Führen Sie feste Entspannungszeiten ein
Bestimmen Sie feste Wochentage an denen Sie abends etwas für Ihre Entspannung machen. Auch hier ist es Ihnen überlassen ob Sie sich für Massagen, ein heißes Bad oder ein anderes Entspannungsverfahren entscheiden.

Weitere Entspannungsverfahren die Ihnen helfen können wenn Sie ausgelaugt und ausgebrannt sind:

  • Progressive Muskelentspannung (PME)
  • Autogenes Training
  • Achtsamkeitsmeditation
  • Yoga

Sagen Sie Nein
Sagen Sie „Nein!“ wenn Sie auf etwas keine Lust haben. Hören Sie auf Dinge nur zu machen, weil andere dies von Ihnen verlangen oder weil Sie dazugehören möchten. Sagen Sie bestimmt „Nein!“ und nutzen Sie die neu gewonnene Zeit für etwas, was Ihnen Spaß macht oder Ihr Wohlbefinden steigert.

Einen Life Coach aufsuchen
Life Coaching scheint im Moment ein Trend zu sein. Ein Life Coach kann Sie bei Ihrem Vorhaben unterstützen und Ihnen nicht förderliche Gewohnheiten aufzeigen. Allerdings können die Kosten für einen guten Life Coach schnell 50€-120€ für die Coaching Stunde betragen. Selbstcoaching wäre eine gute Alternative.

Betrieben Sie Selbstreflektion
Machen Sie sich ein Bild davon, wie Sie in Belastungssituationen reagieren. Versuchen Sie eine ehrliche Selbstanalyse durchzuführen und herauszubekommen was Sie besser machen können und was Sie falsch machen.

Treiben Sie Sport
Sport reduziert Stresshormone und fördert die Ausschüttung von Glückshormonen. Beim Sport lassen sich wunderbar Anspannung und Stress abbauen. Zusätzlich ist Sport dafür bekannt, dass Selbstbewusstsein und Wohlbefinden zu steigern.

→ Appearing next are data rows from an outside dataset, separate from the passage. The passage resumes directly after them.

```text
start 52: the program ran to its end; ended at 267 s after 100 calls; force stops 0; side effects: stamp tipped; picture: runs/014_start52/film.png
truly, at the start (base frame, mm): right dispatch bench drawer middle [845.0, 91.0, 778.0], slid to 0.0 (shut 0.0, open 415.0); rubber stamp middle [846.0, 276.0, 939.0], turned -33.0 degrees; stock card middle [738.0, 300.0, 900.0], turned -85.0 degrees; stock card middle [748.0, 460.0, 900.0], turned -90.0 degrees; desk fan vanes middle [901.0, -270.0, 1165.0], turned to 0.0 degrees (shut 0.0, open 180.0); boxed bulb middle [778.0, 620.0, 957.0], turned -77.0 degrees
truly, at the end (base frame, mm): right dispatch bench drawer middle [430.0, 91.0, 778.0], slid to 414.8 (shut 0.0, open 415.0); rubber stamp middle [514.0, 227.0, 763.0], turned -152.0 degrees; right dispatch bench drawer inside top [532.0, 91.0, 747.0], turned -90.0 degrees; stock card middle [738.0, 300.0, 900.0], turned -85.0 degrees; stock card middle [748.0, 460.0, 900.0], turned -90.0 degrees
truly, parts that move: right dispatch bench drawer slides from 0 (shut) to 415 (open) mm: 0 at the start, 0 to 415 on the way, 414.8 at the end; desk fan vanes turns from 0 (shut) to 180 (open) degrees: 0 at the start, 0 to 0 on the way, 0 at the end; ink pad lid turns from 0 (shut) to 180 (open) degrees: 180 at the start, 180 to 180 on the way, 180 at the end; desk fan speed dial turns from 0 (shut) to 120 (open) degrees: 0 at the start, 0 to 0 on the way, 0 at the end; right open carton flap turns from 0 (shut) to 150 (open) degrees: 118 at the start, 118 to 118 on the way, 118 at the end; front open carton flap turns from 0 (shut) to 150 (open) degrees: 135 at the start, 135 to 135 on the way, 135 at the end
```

Selbstverständlich sollten Sie bei der sportlichen Betätigung den Wettkampfgedanken bei Seite schieben. Diese würde die Negativspirale nur weiter beschleunigen. Wählen Sie ein Tempo, was nicht an der Belastungsgrenze liegt und angenehm für Sie ist.

Nach der Arbeit sollte wirklich Feierabend sein
Sorgen Sie nach der Arbeit für Entspannung. Finden Sie einen Abschluss und rufen Sie nicht ständig E-Mails ab. Kontrollieren Sie Ihre Gedanken. Es bringt Ihnen nichts, wenn Sie abends schon die Meetings für den nächsten Tag durchgehen.

Schalten Sie ab und lenken Sie Ihre Aufmerksamkeit bewusst auf etwas, was Ihnen bei der Entschleunigung hilft.

Passen Sie auf sich auf

Fühlen Sie sich oft ausgelaugt und ausgebrannt, dann passen Sie bitte auf sich auf! Es kann sehr schnell gehen, dass sich aus diesem Zustand der Erschöpfung gesundheitliche Nachteile oder sogar psychische Erkrankungen ergeben.

Seien Sie wachsam und beachten Sie meine Tipps. Es ist immer besser Prävention zu betrieben, als eine Krankheit zu behandeln. Deshalb mein Rat an Sie, investieren Sie in Ihre Gesundheit!